It seems to me that adapting Elena Ferrante’s four Neapolitan novels for the stage is hugely ambitious, not that I’ve read them, and though there’s much to enjoy in Melly Stills’ terrific production of April De Angelis’ adaptation, it didn’t quite come off for me.
It has an epic span of sixty years, with forty-six characters, combining the personal story of two women with the concurrent history of a city and the socio-political history of a country. Lenu and Lila are working class Naples girls, who we first meet when they are eight as they become best friends. Their lives diverge when Lila’s very traditional parents force her to leave school, whilst Lenu continues at school, then becomes one of the first in their neighbourhood to go to University.

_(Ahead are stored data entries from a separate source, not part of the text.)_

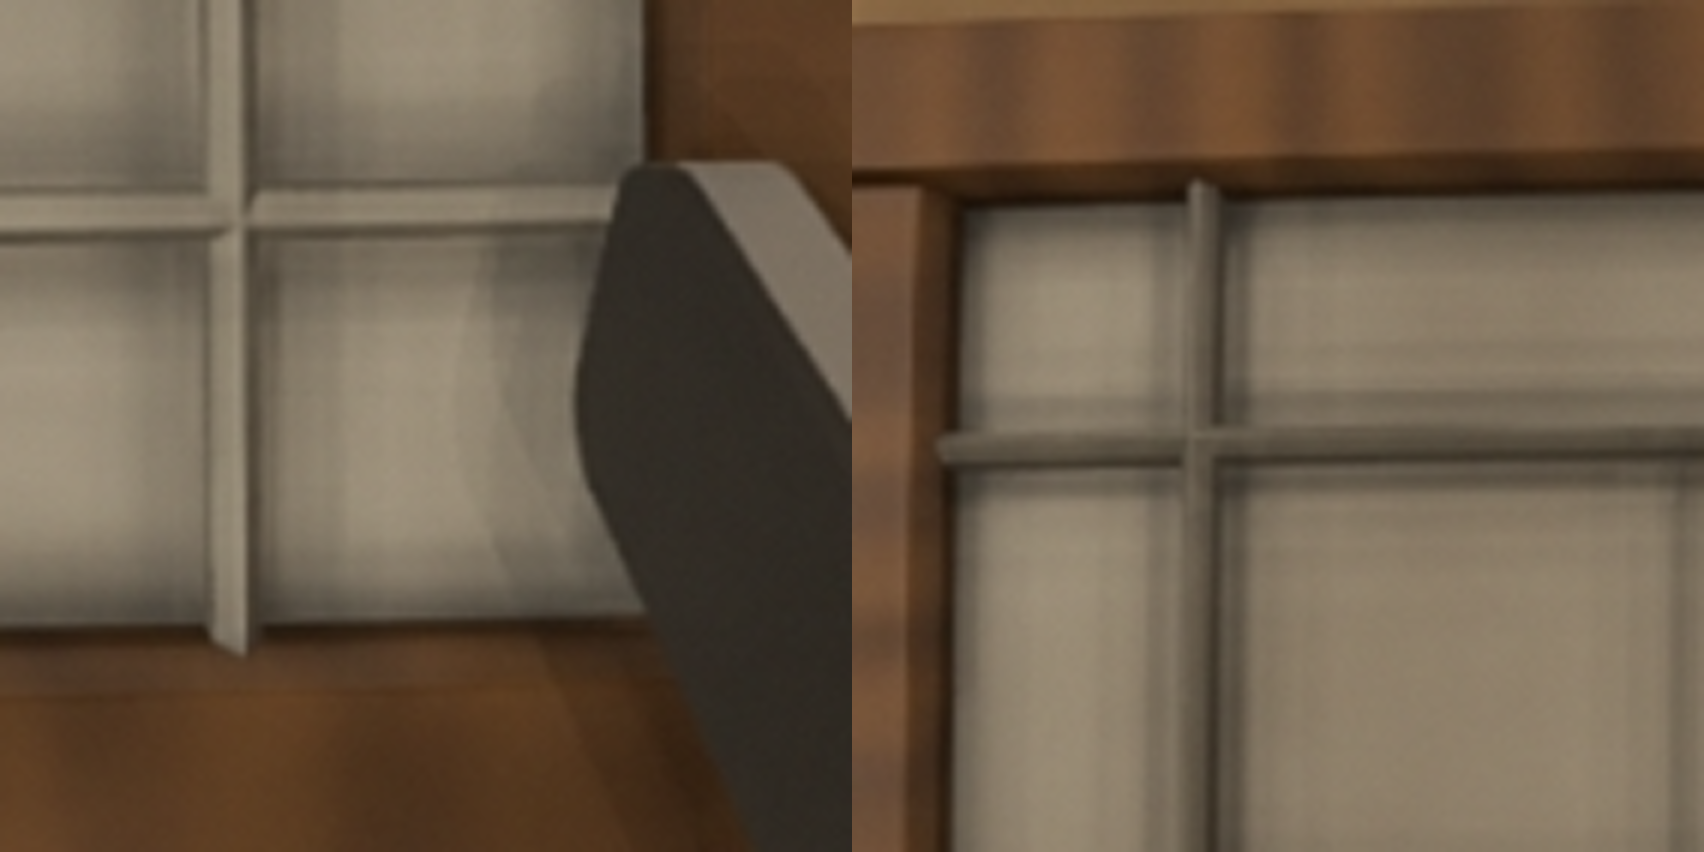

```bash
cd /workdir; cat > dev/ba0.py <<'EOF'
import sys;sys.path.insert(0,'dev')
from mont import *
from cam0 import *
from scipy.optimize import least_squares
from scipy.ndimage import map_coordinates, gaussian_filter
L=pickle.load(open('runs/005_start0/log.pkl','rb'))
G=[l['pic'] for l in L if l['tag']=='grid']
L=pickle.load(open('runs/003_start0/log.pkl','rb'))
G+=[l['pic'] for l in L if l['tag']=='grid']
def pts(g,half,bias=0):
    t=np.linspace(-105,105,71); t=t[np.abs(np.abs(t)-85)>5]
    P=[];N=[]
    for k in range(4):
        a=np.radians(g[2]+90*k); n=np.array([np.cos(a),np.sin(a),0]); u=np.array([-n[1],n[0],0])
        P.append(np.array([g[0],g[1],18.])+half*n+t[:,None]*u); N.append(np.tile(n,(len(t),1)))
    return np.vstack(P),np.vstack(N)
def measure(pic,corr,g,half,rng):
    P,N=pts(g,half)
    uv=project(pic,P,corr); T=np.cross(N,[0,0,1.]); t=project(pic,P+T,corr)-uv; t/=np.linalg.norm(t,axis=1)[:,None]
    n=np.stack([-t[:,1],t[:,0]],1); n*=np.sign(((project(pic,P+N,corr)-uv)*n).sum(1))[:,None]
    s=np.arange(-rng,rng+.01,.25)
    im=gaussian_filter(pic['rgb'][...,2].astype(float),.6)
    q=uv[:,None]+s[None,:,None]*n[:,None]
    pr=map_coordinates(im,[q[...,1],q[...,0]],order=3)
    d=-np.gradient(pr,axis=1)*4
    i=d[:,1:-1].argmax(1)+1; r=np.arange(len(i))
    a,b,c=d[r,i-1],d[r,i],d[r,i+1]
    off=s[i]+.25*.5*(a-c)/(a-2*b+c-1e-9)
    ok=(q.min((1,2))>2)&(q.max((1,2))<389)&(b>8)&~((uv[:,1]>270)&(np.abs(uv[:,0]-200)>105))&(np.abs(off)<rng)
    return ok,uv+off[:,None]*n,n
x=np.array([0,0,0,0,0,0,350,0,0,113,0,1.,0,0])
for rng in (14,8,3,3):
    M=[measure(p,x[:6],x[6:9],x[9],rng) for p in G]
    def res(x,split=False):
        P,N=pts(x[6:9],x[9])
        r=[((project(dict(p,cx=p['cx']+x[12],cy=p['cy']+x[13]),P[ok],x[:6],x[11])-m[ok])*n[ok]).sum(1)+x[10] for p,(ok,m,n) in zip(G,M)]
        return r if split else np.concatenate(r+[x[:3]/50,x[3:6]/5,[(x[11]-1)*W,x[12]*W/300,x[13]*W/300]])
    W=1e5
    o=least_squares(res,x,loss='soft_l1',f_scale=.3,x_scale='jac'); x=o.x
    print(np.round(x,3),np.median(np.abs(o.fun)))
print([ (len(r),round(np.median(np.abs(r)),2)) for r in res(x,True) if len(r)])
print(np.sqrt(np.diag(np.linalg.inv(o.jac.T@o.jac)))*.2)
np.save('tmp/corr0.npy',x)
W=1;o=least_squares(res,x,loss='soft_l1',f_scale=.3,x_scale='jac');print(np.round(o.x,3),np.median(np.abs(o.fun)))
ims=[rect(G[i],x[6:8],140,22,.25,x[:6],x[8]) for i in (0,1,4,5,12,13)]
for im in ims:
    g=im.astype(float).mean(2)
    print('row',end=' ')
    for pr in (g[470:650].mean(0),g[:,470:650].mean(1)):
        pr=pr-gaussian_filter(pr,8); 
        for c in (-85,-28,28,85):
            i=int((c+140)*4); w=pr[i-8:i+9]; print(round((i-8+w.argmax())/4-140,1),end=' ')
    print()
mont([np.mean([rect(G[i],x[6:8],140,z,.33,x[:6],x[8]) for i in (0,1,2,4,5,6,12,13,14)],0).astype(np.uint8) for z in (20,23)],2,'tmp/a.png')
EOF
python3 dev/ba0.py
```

Lenu moves into academia and becomes a writer, marries a professor, moves to Florence and has two children, but struggles to remain a successful author. Feisty Lila is much more of a rebel and leaves her marriage to ‘the boy next door’, a puppet of gangsters, for a rather wild life that starts with factory work but leads her to fighting for workers and women’s rights and brushes with terrorists and gangsters before she marries a local boy again and sets up a business. Their lives converge again when Lenu leaves her husband for a old flame, returning to Naples.
They’ve captured the edginess of Naples very well and Soutra Gilmor’s set of four movable steps with projections, shadows and silhouettes is impressionistic and very evocative. There’s so much story that it is inevitably episodic, but the staging is very inventive, using every trick in the book, including puppetry and stylised movement; the fights, riots, killings and an earthquake (!) are particularly well staged, some gruesomely. You have to keep your wits about you to keep up, though, as it occasionally fails to signpost something that can derail you. An excellent cast of twenty-three actors play all forty-six roles, led by Niamh Cusack as Lenu and Catherine McCormack as Lila.
I admired the production and performances more than I liked the storytelling. I’m not sure they could have done a better job, except perhaps lengthening it and turning it from two parts into three. I’m glad I went, though. I admired the ambition and the inventiveness.